In third-degree (3°) or complete AV block, no P waves are conducted to the ventricles. The P-to-P and QRS-to-QRS intervals are constant and unrelated (AV dissociation). The QRS rate and morphology depend on the site of the subsidiary intrinsic pacemaker. If the block is within the AV node, a lower AV nodal pacemaker often takes over and the rate is 40–50 bpm with a normal-appearing QRS complex (junctional rhythm). If the block is within the His bundle, a ventricular pacemaker with a rate of 20–40 bpm and a wide QRS will be noted (ventricular escape rhythm).
Step Two: Morphologic Diagnosis of the Cardiac Waveforms
The most common pattern is illustrated below and is usually seen in leads I or II and V6. There is a small “septal” Q wave <30 ms in duration. The T wave is upright. The normal ST segment, which is never normally isoelectric except sometimes at slow rates (<60 bpm), slopes upward into an upright T wave, whose proximal angle is more obtuse than the distal angle. The normal T wave is never symmetric.
The pattern seen in the right precordial leads, usually V1–3, is shown below. There is a dominant S wave. The J point—the junction between the end of the QRS complex and the ST segment—is usually slightly elevated, and the T wave is upright. The T wave in V1 may occasionally be inverted as a normal finding in up to 50% of young women and 25% of young men, but this finding is usually abnormal in adult males. V2 usually has the largest absolute QRS and T-wave magnitude of any of the 12 electrocardiographic leads.
Diagnostic criteria include a positive component of the P wave in lead V1 or V2 ≥1.5 mm. Another criterion is a P-wave amplitude in lead II >2.5 mm.

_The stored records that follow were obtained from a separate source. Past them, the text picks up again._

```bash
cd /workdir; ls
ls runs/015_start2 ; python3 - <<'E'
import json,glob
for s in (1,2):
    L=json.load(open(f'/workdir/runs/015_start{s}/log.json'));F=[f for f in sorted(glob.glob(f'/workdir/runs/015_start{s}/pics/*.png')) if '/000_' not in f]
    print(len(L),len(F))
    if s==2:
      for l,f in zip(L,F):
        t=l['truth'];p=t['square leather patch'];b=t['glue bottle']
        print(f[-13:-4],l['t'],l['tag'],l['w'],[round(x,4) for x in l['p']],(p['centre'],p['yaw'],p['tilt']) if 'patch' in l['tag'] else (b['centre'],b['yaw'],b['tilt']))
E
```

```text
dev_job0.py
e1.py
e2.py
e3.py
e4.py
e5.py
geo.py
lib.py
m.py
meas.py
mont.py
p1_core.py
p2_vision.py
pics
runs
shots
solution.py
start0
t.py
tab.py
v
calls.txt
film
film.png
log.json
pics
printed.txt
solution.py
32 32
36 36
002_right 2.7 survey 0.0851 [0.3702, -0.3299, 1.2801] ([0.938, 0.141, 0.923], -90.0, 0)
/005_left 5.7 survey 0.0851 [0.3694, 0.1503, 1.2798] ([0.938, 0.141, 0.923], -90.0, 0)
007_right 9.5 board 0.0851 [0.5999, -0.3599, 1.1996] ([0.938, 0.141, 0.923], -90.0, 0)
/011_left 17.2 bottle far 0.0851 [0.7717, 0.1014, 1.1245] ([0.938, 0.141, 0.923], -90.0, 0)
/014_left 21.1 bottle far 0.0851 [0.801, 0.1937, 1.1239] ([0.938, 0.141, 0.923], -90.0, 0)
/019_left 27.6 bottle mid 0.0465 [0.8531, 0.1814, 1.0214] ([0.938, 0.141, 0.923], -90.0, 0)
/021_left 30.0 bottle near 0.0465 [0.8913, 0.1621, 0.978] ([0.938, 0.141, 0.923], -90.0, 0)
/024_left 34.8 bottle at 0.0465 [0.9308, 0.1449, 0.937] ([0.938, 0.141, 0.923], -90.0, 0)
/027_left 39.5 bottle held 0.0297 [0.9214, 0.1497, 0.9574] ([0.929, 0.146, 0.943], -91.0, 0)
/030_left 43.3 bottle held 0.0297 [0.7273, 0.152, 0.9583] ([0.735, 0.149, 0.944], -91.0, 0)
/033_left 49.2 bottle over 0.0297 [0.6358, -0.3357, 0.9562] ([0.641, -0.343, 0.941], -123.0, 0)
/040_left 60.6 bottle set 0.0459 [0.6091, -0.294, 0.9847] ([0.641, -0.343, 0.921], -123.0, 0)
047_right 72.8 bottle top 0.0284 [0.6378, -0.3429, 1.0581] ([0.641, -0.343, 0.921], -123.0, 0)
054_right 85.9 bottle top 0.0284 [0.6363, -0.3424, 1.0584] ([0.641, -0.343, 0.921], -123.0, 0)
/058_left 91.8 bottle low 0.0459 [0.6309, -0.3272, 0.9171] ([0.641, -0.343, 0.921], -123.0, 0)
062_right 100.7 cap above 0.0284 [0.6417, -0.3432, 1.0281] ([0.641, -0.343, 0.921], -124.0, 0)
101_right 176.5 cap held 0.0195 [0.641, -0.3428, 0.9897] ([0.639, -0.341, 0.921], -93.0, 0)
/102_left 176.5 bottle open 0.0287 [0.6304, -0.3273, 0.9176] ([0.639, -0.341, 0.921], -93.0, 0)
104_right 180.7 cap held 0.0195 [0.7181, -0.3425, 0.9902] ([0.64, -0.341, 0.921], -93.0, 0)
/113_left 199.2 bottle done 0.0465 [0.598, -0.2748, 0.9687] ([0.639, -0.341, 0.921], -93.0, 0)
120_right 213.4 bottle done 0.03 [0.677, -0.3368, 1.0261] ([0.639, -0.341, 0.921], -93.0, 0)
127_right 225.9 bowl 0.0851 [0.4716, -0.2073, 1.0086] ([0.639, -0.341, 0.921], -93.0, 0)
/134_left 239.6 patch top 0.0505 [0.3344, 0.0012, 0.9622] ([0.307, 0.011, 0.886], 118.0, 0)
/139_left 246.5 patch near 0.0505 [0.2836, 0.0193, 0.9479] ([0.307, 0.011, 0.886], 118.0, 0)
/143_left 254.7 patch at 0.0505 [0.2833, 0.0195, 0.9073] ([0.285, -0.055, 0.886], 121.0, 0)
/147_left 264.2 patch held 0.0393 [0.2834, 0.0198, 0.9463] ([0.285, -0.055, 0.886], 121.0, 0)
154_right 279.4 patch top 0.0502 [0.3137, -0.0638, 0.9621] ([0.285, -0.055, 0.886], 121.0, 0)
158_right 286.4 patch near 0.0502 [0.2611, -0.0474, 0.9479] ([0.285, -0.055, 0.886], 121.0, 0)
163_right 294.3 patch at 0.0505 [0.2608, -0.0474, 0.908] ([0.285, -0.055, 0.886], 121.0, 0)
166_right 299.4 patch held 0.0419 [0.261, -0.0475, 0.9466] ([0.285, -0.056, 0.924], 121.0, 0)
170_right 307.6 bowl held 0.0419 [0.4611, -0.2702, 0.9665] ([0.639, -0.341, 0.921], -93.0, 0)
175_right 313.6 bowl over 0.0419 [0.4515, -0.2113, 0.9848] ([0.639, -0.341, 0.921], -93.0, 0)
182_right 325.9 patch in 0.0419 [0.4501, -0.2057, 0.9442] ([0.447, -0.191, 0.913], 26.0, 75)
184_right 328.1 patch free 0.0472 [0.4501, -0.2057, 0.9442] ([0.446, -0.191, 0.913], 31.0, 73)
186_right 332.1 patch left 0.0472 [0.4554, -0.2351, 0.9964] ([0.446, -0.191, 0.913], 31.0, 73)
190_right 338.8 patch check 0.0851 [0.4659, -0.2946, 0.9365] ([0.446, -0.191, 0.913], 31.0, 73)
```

Note: A tall, peaked P in lead II may represent RAE but is more commonly due to either chronic obstructive pulmonary disease (COPD) or increased sympathetic tone.
Clinical correlation: RAE is seen with right ventricular hypertrophy (RVH).
The most sensitive lead for the diagnosis of LAE is lead V1, but the criteria for lead II are more specific. Criteria include a terminal negative wave ≥1 mm deep and ≥ 40 ms wide (one small box by one small box in area) for lead V1 and > 40 ms between the first (right) and second (left) atrial components of the P wave in lead II, or a P-wave duration >110 ms in lead II.
Clinical correlations: left ventricular hypertrophy (LVH), coronary artery disease, mitral valve disease, or cardiomyopathy.